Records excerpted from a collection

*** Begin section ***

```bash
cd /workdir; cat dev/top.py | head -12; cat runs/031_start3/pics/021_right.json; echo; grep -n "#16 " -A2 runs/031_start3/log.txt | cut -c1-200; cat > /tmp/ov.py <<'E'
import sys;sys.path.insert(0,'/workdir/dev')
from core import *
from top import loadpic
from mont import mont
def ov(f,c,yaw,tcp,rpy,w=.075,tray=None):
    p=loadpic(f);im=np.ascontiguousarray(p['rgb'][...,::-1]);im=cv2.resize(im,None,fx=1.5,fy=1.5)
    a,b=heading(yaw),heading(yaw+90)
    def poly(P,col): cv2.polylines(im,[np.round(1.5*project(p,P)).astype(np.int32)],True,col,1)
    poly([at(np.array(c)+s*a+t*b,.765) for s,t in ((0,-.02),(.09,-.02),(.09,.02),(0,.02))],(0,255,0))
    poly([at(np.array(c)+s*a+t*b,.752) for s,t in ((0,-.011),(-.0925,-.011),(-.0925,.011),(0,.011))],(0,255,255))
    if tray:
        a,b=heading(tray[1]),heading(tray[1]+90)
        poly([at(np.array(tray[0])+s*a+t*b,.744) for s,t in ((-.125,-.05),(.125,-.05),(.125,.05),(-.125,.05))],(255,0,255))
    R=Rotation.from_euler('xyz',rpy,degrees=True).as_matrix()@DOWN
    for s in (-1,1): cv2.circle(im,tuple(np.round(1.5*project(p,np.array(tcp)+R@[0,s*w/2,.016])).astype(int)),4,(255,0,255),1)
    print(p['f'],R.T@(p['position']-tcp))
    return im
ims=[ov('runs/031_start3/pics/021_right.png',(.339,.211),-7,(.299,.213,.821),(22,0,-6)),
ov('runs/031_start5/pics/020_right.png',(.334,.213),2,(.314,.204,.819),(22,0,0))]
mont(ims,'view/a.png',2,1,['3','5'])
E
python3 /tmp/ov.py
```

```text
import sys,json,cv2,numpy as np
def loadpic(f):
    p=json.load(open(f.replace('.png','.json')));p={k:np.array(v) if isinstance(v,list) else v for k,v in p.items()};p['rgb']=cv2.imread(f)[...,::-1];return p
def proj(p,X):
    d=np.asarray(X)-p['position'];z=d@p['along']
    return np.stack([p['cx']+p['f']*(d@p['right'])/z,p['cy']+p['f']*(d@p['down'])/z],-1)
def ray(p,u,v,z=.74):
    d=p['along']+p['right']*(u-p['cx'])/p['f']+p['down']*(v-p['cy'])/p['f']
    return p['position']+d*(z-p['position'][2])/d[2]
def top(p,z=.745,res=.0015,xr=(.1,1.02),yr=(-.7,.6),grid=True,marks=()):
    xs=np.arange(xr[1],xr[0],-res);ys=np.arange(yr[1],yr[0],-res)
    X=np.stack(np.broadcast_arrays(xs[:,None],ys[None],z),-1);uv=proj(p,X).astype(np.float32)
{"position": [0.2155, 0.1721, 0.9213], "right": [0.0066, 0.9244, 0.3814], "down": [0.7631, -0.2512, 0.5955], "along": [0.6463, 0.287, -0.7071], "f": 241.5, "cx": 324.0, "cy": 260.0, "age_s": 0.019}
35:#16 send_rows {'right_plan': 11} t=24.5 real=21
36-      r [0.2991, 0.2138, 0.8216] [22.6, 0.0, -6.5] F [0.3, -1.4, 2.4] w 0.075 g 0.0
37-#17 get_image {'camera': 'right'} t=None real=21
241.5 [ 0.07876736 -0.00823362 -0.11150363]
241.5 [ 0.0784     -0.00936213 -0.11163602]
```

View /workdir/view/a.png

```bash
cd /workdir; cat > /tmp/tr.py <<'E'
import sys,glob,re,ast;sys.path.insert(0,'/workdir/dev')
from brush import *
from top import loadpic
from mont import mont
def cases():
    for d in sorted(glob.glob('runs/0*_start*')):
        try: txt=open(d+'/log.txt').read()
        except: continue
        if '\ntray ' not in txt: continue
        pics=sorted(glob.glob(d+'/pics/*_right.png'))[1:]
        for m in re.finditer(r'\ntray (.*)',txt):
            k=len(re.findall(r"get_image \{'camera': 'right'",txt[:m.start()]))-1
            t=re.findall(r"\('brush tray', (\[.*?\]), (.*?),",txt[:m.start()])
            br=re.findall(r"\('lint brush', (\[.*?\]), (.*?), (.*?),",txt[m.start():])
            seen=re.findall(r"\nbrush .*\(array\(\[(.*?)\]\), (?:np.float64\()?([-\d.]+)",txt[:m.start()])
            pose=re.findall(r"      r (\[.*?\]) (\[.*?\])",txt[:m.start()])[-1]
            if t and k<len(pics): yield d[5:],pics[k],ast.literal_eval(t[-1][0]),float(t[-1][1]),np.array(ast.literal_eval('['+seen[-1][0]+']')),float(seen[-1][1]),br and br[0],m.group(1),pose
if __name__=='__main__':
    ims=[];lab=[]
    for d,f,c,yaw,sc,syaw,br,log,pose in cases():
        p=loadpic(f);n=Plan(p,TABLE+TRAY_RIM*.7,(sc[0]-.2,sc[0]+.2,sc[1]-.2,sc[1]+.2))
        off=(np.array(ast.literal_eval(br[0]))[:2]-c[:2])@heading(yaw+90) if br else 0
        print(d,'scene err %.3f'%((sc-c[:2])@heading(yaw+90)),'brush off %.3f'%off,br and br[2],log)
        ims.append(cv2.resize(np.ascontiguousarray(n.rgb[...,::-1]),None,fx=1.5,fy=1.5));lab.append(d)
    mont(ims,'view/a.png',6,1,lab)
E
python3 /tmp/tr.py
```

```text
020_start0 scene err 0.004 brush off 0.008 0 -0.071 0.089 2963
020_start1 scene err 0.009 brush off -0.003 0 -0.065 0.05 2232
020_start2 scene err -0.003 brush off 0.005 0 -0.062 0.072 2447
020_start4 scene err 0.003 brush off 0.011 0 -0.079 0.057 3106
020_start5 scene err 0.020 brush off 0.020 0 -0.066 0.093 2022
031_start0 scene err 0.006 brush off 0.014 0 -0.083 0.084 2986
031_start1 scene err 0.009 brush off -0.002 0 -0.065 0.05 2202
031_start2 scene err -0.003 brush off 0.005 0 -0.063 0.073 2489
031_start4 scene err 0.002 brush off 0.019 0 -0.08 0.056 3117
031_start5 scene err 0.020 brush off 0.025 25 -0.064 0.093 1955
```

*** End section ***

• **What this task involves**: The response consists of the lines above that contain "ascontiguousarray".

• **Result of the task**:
    p=loadpic(f);im=np.ascontiguousarray(p['rgb'][...,::-1]);im=cv2.resize(im,None,fx=1.5,fy=1.5)
        ims.append(cv2.resize(np.ascontiguousarray(n.rgb[...,::-1]),None,fx=1.5,fy=1.5));lab.append(d)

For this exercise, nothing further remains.